The Force Awakens left us with a series of big, interesting questions; and fans have spent two years coming up with more or less interesting answers for them. Johnson doesn’t merely fail to answer the questions – he seems actively uninterested in them.
I tend to think this is a good thing - When Star Wars has answered "Big Questions" in the past, they have ususally made a complete hash of it. The "Mysterious Religion" that no one believes in turns out to have been the intergalactic police force less than 20 years ago. The all-powerful Empire only has a similar vintage...

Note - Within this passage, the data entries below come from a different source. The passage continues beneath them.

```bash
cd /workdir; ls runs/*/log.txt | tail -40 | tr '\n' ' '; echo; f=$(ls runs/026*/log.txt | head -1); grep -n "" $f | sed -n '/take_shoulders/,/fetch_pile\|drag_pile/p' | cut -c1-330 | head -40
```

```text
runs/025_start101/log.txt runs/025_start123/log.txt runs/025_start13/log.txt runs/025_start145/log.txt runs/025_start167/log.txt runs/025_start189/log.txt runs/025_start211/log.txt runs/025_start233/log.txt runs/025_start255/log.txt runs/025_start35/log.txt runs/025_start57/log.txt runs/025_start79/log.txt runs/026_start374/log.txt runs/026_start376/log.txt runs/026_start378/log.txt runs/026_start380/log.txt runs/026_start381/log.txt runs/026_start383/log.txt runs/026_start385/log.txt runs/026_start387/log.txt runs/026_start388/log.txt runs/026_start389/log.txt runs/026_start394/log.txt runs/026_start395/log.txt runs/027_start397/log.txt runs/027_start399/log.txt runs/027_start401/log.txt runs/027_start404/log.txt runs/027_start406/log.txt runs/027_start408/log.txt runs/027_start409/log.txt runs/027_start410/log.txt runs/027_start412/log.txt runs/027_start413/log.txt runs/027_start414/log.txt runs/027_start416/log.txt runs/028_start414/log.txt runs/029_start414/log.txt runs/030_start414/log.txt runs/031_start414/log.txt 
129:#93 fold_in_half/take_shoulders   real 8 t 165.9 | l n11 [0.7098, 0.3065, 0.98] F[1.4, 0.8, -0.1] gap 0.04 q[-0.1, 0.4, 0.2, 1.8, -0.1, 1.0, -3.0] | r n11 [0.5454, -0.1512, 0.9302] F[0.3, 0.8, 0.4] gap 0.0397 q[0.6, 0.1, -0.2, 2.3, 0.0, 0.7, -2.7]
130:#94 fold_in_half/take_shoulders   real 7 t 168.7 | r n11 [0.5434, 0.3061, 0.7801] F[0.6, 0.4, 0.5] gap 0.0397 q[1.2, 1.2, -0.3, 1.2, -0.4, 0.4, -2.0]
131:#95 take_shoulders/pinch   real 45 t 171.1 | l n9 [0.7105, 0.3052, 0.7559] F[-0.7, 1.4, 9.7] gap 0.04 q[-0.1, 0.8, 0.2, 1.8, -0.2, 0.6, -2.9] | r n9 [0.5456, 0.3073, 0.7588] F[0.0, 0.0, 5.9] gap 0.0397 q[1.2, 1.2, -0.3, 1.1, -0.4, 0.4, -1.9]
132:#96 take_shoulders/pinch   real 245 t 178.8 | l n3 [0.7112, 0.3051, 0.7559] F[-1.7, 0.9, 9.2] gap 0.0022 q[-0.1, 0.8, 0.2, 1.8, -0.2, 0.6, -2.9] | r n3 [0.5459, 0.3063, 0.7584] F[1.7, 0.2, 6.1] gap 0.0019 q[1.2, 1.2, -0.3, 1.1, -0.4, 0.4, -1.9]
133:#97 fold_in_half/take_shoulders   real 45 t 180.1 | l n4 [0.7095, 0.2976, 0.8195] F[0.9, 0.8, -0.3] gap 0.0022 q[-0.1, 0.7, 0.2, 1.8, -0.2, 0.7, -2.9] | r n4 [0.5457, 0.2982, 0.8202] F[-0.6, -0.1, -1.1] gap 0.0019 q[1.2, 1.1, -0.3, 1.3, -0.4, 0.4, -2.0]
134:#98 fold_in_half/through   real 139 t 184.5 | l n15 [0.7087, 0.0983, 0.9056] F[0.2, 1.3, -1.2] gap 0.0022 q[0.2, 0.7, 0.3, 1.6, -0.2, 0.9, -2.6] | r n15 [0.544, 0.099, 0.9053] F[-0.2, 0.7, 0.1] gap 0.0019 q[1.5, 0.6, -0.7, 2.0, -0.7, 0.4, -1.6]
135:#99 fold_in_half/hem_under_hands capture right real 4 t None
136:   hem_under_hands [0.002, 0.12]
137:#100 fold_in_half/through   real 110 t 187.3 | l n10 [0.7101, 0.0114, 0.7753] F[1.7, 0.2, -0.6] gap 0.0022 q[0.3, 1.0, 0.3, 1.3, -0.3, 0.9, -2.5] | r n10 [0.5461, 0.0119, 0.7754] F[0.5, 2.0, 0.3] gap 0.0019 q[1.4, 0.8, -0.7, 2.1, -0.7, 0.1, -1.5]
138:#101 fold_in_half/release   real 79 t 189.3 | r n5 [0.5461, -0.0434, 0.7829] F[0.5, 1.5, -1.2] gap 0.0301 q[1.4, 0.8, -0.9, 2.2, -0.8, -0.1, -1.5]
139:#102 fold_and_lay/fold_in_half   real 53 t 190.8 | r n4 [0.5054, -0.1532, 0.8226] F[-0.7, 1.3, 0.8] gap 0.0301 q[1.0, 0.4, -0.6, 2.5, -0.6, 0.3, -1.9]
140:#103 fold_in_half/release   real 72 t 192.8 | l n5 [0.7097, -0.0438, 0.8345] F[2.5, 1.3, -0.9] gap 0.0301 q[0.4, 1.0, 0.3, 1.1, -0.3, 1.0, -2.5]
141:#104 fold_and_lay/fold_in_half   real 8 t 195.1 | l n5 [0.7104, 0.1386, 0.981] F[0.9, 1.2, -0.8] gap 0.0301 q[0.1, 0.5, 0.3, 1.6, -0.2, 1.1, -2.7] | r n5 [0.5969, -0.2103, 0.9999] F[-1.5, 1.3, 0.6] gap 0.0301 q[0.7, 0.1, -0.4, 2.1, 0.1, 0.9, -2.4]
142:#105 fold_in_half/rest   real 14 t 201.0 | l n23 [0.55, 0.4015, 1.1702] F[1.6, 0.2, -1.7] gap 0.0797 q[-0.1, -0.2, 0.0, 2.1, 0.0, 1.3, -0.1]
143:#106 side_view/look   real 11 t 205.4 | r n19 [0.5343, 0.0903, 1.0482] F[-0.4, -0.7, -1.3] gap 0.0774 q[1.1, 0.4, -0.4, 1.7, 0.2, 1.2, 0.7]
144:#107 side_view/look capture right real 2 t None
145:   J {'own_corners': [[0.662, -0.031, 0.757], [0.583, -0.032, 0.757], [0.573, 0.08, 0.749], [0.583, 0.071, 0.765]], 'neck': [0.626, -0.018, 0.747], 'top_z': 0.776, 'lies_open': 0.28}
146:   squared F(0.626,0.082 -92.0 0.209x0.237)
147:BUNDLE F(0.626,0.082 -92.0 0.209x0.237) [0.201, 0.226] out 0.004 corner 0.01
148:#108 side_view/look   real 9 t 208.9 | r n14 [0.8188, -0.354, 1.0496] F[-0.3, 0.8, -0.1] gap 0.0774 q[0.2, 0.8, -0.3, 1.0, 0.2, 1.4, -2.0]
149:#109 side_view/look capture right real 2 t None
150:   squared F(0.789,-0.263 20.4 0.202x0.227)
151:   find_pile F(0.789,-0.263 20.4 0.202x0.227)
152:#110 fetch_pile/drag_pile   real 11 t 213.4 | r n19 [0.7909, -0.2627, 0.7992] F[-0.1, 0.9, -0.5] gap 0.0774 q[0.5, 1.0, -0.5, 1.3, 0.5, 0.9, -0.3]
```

Big, interesting questions are good - They allow fans to concoct theories, and writers to build on them in future instalments. Answers are boring - they close off any further development and deny many possibilities. I always felt one of the problems with Nu-Who was it's unseemly haste in providing answers...

Mike Taylor said...

tmellis exactly nailed my position on Big Questions and their answers. I've only ever encountered one prequel for which the answers it provided to the earlier work's backstory questions was satisfying. That is The Silmarillion, and it works because it was sixty years in the making, most of it predating the "earlier" work The Lord of the Rings. Unless you are J. R. R. Tolkien, it's generally best to leave Big Questions open.